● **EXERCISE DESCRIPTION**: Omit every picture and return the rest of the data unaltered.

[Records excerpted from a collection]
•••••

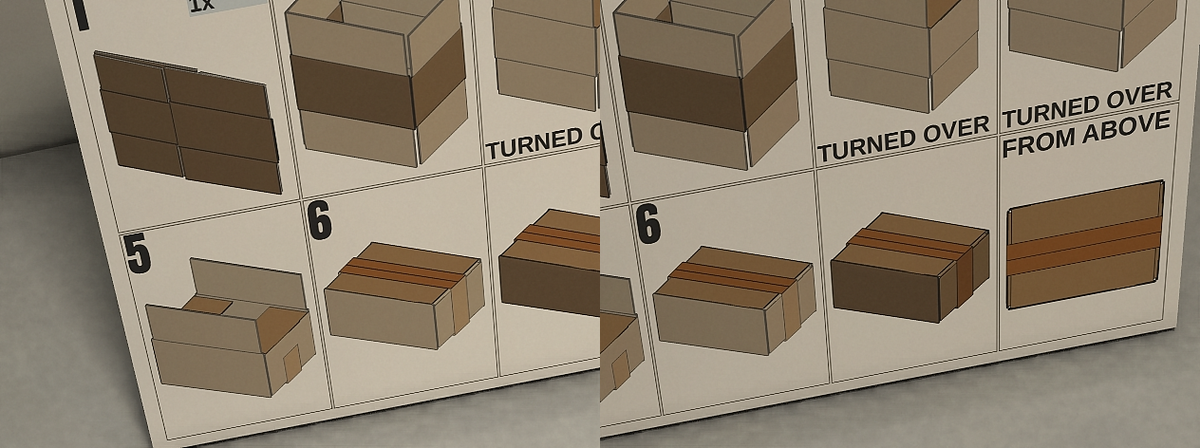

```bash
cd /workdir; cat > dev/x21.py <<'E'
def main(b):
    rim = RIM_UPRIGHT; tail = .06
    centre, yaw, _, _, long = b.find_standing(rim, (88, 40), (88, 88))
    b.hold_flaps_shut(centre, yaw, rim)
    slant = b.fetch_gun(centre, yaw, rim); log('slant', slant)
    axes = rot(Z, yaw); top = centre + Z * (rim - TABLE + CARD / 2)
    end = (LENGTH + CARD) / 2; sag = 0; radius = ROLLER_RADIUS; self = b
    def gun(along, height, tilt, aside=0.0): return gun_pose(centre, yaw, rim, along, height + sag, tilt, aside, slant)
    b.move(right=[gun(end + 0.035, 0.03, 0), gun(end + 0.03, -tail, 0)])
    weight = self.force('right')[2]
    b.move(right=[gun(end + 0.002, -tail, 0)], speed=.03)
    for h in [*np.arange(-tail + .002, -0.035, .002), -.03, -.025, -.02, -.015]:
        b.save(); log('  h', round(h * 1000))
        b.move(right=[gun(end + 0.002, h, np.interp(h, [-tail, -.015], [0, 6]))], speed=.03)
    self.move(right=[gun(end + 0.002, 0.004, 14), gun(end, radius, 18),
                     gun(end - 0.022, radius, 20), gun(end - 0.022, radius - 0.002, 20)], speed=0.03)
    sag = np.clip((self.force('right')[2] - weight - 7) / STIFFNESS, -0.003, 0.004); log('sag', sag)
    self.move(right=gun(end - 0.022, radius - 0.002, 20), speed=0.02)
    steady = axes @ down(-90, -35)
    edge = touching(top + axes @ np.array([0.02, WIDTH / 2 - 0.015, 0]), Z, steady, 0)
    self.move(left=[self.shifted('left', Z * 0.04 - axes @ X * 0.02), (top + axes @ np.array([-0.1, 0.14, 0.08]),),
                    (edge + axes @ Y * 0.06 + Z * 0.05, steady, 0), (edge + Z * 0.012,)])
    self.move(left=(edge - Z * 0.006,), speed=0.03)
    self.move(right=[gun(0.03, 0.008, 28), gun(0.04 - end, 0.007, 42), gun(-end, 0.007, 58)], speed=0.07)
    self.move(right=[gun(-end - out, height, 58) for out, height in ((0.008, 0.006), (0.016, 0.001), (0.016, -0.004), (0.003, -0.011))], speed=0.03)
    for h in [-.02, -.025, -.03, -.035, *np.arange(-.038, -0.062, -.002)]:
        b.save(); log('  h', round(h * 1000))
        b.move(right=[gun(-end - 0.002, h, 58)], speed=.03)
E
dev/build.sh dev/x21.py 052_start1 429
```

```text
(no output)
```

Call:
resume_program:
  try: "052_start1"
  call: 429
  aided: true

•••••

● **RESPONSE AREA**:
```bash
cd /workdir; cat > dev/x21.py <<'E'
def main(b):
    rim = RIM_UPRIGHT; tail = .06
    centre, yaw, _, _, long = b.find_standing(rim, (88, 40), (88, 88))
    b.hold_flaps_shut(centre, yaw, rim)
    slant = b.fetch_gun(centre, yaw, rim); log('slant', slant)
    axes = rot(Z, yaw); top = centre + Z * (rim - TABLE + CARD / 2)
    end = (LENGTH + CARD) / 2; sag = 0; radius = ROLLER_RADIUS; self = b
    def gun(along, height, tilt, aside=0.0): return gun_pose(centre, yaw, rim, along, height + sag, tilt, aside, slant)
    b.move(right=[gun(end + 0.035, 0.03, 0), gun(end + 0.03, -tail, 0)])
    weight = self.force('right')[2]
    b.move(right=[gun(end + 0.002, -tail, 0)], speed=.03)
    for h in [*np.arange(-tail + .002, -0.035, .002), -.03, -.025, -.02, -.015]:
        b.save(); log('  h', round(h * 1000))
        b.move(right=[gun(end + 0.002, h, np.interp(h, [-tail, -.015], [0, 6]))], speed=.03)
    self.move(right=[gun(end + 0.002, 0.004, 14), gun(end, radius, 18),
                     gun(end - 0.022, radius, 20), gun(end - 0.022, radius - 0.002, 20)], speed=0.03)
    sag = np.clip((self.force('right')[2] - weight - 7) / STIFFNESS, -0.003, 0.004); log('sag', sag)
    self.move(right=gun(end - 0.022, radius - 0.002, 20), speed=0.02)
    steady = axes @ down(-90, -35)
    edge = touching(top + axes @ np.array([0.02, WIDTH / 2 - 0.015, 0]), Z, steady, 0)
    self.move(left=[self.shifted('left', Z * 0.04 - axes @ X * 0.02), (top + axes @ np.array([-0.1, 0.14, 0.08]),),
                    (edge + axes @ Y * 0.06 + Z * 0.05, steady, 0), (edge + Z * 0.012,)])
    self.move(left=(edge - Z * 0.006,), speed=0.03)
    self.move(right=[gun(0.03, 0.008, 28), gun(0.04 - end, 0.007, 42), gun(-end, 0.007, 58)], speed=0.07)
    self.move(right=[gun(-end - out, height, 58) for out, height in ((0.008, 0.006), (0.016, 0.001), (0.016, -0.004), (0.003, -0.011))], speed=0.03)
    for h in [-.02, -.025, -.03, -.035, *np.arange(-.038, -0.062, -.002)]:
        b.save(); log('  h', round(h * 1000))
        b.move(right=[gun(-end - 0.002, h, 58)], speed=.03)
E
dev/build.sh dev/x21.py 052_start1 429
```

```text
(no output)
```

Call:
resume_program:
  try: "052_start1"
  call: 429
  aided: true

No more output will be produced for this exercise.